19. UNISON is concerned at the Executive's over-reliance on consultants. Those with the greatest expertise on the operations and service delivery will more often than not be already within the Fire Service. UNISON believe that there should be representatives from within the fire service amongst the group proposing the set of recommendations to increase service collaboration.

20. UNISON welcomes moves to reduce bureaucracy in the service. However we believe that reducing administration should not be at the cost of effective service delivery. Efficiency savings should not put the health and safety of public or fire service employees in jeopardy. UNISON is concerned that moves to a shared MIS would lead to job losses. We would urge that all trade unions should be fully involved in consultation processes, and that any reduction in personnel should be limited to voluntary redundancies or early retirement.

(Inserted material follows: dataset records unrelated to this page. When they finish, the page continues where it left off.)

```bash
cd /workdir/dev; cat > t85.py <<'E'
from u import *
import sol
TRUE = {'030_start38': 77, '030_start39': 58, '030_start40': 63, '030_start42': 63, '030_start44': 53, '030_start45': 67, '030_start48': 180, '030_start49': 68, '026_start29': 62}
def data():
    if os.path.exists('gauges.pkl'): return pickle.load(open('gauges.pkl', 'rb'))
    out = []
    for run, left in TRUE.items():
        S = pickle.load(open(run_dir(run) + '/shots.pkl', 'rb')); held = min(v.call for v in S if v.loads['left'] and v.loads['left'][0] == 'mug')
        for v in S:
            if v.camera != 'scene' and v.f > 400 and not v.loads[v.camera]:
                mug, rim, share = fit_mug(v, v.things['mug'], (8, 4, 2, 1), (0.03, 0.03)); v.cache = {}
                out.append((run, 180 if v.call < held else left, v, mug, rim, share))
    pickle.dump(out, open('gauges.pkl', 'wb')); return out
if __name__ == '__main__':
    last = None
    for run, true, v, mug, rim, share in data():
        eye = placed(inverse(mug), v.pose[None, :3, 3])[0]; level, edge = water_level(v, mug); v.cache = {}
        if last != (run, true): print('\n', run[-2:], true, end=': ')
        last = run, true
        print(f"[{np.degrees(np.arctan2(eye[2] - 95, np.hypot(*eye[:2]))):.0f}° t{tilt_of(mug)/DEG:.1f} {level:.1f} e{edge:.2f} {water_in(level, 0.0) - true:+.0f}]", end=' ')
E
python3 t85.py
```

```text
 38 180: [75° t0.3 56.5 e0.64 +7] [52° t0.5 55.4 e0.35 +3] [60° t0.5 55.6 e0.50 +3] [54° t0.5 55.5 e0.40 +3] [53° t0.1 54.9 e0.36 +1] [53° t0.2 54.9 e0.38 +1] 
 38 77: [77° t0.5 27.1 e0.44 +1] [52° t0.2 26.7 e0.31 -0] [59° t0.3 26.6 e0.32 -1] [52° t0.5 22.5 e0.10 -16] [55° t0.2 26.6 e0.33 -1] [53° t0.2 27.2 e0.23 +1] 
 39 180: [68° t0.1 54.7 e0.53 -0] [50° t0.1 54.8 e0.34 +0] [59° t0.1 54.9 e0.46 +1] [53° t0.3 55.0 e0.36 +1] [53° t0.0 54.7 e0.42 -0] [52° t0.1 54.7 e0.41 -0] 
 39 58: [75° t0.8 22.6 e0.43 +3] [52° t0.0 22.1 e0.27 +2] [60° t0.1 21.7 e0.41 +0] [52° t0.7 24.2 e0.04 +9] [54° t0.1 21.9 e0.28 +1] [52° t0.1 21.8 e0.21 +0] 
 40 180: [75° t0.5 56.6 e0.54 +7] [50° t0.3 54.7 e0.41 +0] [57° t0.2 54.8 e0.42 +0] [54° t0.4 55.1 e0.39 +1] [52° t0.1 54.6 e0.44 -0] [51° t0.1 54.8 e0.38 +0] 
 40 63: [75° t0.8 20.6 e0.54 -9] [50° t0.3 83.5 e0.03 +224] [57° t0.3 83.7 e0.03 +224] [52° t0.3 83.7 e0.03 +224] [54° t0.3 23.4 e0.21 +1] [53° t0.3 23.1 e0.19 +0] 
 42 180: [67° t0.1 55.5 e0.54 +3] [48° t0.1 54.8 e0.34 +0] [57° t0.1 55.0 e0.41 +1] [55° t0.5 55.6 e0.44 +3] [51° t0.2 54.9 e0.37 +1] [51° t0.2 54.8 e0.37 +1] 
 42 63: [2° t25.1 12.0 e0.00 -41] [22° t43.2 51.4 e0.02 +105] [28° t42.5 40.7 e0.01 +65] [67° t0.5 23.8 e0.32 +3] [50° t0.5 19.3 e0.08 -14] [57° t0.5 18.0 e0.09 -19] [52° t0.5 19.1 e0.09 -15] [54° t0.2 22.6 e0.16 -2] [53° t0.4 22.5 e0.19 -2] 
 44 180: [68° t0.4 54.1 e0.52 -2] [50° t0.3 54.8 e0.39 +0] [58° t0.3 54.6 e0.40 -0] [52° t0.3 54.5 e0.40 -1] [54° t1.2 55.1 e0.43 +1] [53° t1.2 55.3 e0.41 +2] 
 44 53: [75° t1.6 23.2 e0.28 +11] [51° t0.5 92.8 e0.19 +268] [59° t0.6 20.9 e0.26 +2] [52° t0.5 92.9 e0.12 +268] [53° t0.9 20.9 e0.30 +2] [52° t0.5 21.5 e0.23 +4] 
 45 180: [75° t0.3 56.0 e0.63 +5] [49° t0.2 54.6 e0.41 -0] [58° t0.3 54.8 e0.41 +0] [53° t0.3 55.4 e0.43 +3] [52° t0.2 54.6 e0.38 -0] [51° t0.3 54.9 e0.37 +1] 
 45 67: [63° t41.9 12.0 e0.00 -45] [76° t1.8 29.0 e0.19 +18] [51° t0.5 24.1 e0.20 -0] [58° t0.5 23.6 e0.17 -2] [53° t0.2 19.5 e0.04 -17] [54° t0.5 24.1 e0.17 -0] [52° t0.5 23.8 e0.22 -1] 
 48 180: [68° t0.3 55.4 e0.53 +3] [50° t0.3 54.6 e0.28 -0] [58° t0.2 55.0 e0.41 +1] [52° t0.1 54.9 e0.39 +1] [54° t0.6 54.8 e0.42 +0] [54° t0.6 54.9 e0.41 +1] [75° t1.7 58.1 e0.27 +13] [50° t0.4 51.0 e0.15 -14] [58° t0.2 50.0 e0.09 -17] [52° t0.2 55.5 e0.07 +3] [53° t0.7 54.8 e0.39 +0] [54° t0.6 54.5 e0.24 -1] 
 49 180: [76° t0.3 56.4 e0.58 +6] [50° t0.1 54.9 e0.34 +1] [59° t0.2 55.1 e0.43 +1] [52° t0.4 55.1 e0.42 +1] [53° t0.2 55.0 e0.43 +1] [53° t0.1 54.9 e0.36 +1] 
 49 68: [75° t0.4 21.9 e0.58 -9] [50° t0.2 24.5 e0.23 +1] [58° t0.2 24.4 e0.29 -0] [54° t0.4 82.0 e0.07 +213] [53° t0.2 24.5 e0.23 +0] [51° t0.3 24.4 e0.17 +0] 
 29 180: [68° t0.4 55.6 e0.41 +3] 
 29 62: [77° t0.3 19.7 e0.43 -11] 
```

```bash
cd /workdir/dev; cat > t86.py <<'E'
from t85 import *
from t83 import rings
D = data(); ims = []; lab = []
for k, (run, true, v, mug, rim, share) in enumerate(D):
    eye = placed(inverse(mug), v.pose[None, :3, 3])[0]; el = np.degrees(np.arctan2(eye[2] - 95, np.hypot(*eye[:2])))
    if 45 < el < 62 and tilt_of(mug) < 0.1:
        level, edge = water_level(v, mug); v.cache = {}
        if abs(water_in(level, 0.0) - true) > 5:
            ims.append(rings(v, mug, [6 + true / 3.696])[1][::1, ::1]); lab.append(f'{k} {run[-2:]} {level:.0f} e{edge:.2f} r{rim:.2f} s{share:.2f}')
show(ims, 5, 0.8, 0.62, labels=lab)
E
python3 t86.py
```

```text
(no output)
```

21. In the comprehensive review of radio communications we trust that views of employees, and unions will be taken into consideration to ensure appropriate and effective communications systems are maintained.

22. We agree that in the light of September 11, a review of special services and mutual aid is required. The views and expertise of employees and trade unions should be considered in this process.

23. UNISON welcomes the focus on service delivery, but would like to see more consultation and explanation on the "benchmarked evaluation" process. It is right that the Fire Service should be open to public scrutiny and transparency via the Scottish Executive web site. However the service needs adequate resources to function effectively in order to meet expectations and demands.

24. UNISON supports the proposals for a Fire Service Agency to assist Brigades to meet common needs. However, we are concerned that this will impact on existing staff in brigades throughout Scotland. It is important that their views, and those of their representative unions are considered.

25. We feel that the Executive should be seeking the views of fire brigades as well as the consultants on the issue of sharing functions.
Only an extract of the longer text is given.